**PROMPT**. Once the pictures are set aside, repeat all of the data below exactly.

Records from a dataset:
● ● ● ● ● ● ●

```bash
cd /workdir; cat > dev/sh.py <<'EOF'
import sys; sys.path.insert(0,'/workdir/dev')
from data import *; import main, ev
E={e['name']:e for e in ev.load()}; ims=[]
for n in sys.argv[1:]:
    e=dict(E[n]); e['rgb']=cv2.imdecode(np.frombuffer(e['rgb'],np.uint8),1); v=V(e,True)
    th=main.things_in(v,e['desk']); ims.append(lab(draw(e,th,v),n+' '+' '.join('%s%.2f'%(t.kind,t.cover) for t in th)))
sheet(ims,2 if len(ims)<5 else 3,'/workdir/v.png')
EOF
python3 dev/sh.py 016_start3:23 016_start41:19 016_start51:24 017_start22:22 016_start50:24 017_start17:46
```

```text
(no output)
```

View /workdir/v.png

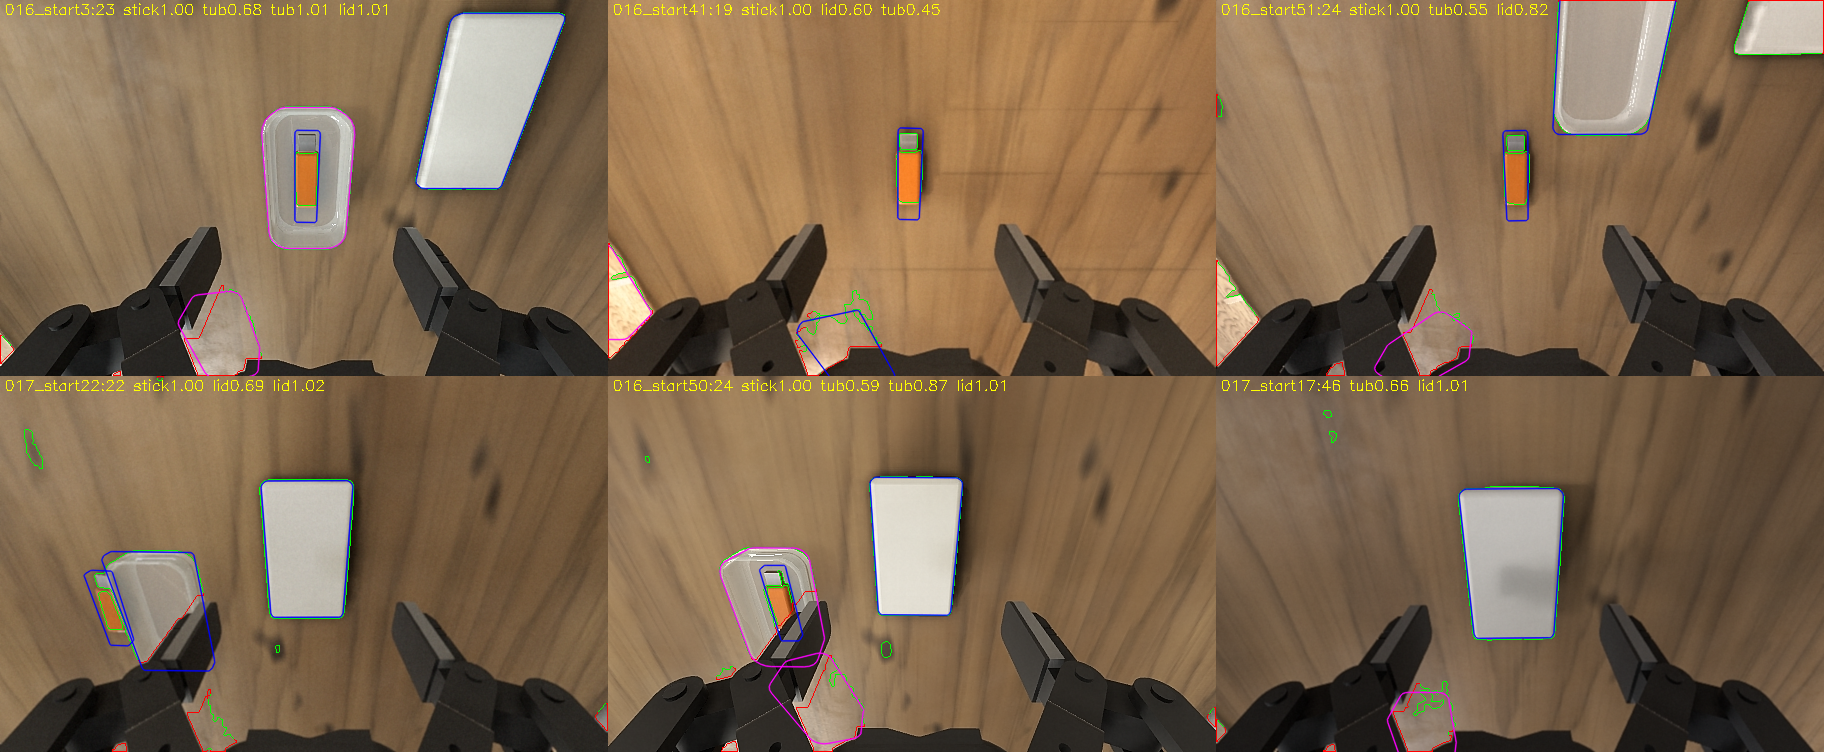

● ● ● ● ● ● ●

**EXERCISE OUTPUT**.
```bash
cd /workdir; cat > dev/sh.py <<'EOF'
import sys; sys.path.insert(0,'/workdir/dev')
from data import *; import main, ev
E={e['name']:e for e in ev.load()}; ims=[]
for n in sys.argv[1:]:
    e=dict(E[n]); e['rgb']=cv2.imdecode(np.frombuffer(e['rgb'],np.uint8),1); v=V(e,True)
    th=main.things_in(v,e['desk']); ims.append(lab(draw(e,th,v),n+' '+' '.join('%s%.2f'%(t.kind,t.cover) for t in th)))
sheet(ims,2 if len(ims)<5 else 3,'/workdir/v.png')
EOF
python3 dev/sh.py 016_start3:23 016_start41:19 016_start51:24 017_start22:22 016_start50:24 017_start17:46
```

```text
(no output)
```

View /workdir/v.png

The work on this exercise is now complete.